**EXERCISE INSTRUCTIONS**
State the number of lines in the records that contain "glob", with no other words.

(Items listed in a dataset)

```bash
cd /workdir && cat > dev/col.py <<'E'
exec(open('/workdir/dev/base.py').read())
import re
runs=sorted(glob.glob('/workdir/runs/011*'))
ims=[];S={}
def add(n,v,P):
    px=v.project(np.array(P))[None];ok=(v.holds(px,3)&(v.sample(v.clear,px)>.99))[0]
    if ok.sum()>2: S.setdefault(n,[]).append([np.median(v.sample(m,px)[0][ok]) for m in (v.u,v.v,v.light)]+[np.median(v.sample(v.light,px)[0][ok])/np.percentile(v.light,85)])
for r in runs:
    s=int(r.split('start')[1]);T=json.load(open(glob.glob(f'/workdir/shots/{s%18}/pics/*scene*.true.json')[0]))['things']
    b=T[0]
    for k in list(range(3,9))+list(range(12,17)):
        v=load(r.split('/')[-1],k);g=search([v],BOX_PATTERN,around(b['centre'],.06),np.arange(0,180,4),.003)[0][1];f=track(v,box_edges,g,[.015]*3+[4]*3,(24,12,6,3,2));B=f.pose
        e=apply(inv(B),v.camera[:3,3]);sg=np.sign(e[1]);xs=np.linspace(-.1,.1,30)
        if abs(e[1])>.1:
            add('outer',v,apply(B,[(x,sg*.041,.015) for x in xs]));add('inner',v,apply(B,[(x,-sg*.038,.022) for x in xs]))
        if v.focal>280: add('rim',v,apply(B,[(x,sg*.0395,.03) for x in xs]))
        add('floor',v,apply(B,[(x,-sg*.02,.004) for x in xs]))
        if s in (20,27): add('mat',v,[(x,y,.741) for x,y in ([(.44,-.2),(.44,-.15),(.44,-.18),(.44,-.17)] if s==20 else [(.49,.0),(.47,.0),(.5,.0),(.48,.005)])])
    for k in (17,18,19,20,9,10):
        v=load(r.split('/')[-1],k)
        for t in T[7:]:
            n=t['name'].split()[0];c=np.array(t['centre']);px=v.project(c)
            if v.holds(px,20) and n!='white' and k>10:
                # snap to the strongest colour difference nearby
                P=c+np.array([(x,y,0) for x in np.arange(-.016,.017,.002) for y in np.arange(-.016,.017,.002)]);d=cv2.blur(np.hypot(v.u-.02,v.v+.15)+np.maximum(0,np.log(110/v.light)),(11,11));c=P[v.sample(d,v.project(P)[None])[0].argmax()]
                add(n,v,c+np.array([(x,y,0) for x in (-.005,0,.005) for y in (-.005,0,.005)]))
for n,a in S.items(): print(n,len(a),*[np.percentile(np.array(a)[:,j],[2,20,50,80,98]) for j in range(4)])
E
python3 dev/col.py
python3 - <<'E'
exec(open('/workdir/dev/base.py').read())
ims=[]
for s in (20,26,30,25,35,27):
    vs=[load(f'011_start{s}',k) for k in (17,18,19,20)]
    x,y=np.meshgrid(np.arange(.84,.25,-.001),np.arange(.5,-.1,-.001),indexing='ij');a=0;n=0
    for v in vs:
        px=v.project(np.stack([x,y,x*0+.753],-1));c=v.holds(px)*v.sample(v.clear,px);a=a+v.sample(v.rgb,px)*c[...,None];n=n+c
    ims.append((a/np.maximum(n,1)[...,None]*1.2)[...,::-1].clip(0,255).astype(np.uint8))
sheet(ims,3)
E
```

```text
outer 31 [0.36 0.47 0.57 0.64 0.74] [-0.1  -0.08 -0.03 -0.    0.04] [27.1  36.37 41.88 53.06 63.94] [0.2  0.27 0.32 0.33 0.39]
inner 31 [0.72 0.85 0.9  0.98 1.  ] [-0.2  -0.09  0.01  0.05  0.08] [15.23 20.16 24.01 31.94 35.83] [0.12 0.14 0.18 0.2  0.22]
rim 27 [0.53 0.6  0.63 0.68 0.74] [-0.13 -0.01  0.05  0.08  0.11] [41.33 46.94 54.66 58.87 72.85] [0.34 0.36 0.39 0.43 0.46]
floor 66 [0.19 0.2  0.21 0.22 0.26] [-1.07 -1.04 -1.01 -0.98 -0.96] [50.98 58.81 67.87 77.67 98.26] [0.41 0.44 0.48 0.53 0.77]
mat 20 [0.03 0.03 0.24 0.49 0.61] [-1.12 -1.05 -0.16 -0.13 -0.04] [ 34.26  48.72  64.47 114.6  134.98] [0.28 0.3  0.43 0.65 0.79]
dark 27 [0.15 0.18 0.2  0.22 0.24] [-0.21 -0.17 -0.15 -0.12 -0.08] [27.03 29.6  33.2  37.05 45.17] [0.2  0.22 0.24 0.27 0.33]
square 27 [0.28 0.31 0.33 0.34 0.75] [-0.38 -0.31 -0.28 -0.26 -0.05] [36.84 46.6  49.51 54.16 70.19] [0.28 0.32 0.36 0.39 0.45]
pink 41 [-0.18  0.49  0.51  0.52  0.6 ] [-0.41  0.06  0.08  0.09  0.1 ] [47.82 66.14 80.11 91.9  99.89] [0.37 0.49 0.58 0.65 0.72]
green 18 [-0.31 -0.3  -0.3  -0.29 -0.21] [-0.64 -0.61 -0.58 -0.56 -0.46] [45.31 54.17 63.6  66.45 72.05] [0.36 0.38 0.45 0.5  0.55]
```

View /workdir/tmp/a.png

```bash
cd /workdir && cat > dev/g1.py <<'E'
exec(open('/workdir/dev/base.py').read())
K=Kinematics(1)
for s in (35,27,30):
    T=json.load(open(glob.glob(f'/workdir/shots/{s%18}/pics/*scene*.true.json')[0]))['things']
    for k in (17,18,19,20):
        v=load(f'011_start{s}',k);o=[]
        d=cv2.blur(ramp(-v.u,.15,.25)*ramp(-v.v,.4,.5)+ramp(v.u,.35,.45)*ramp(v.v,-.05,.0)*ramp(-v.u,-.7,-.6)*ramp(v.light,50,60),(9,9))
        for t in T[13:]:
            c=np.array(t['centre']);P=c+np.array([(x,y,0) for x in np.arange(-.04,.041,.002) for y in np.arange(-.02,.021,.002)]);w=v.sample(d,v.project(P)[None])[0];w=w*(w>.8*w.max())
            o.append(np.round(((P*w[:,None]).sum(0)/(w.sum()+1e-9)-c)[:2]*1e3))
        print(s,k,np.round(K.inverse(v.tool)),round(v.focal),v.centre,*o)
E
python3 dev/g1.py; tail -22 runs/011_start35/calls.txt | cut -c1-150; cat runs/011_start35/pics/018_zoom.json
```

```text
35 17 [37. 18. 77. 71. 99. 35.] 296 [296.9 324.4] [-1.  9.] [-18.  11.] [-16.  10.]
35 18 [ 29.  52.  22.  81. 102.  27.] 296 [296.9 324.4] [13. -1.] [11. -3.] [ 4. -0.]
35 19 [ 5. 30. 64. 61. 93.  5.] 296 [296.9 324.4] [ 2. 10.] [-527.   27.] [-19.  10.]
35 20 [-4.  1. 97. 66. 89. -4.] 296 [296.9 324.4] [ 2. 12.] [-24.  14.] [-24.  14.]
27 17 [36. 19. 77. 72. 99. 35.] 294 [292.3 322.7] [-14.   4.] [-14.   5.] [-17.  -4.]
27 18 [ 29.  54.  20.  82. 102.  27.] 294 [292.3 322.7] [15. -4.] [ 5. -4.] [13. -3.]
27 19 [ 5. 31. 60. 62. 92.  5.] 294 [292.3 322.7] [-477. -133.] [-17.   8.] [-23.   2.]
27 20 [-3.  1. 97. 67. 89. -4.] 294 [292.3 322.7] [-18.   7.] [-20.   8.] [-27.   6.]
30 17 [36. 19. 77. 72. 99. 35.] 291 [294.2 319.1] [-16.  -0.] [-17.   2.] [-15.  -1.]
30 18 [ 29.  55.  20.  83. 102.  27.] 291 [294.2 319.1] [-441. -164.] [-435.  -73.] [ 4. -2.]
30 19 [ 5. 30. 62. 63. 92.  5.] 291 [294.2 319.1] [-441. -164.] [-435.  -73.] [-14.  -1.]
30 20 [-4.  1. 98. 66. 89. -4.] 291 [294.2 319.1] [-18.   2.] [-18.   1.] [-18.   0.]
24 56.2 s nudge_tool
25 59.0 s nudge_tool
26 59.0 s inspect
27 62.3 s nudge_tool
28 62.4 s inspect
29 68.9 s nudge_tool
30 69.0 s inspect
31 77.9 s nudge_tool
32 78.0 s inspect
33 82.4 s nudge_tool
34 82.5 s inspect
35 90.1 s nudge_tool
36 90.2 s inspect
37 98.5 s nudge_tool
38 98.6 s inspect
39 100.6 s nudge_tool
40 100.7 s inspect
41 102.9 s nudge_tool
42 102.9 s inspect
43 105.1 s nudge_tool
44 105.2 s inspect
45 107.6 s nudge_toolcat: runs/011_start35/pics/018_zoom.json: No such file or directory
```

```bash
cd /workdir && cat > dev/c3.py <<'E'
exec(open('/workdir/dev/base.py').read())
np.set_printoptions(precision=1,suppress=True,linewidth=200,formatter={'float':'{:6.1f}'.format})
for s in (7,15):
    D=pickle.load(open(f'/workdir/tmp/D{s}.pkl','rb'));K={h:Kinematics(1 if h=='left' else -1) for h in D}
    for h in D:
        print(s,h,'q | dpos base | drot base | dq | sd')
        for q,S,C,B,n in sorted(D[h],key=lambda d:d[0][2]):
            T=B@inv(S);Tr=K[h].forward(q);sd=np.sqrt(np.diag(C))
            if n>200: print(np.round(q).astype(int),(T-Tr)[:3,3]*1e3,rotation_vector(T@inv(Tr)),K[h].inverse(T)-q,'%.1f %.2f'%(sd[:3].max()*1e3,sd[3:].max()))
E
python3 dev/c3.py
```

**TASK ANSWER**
3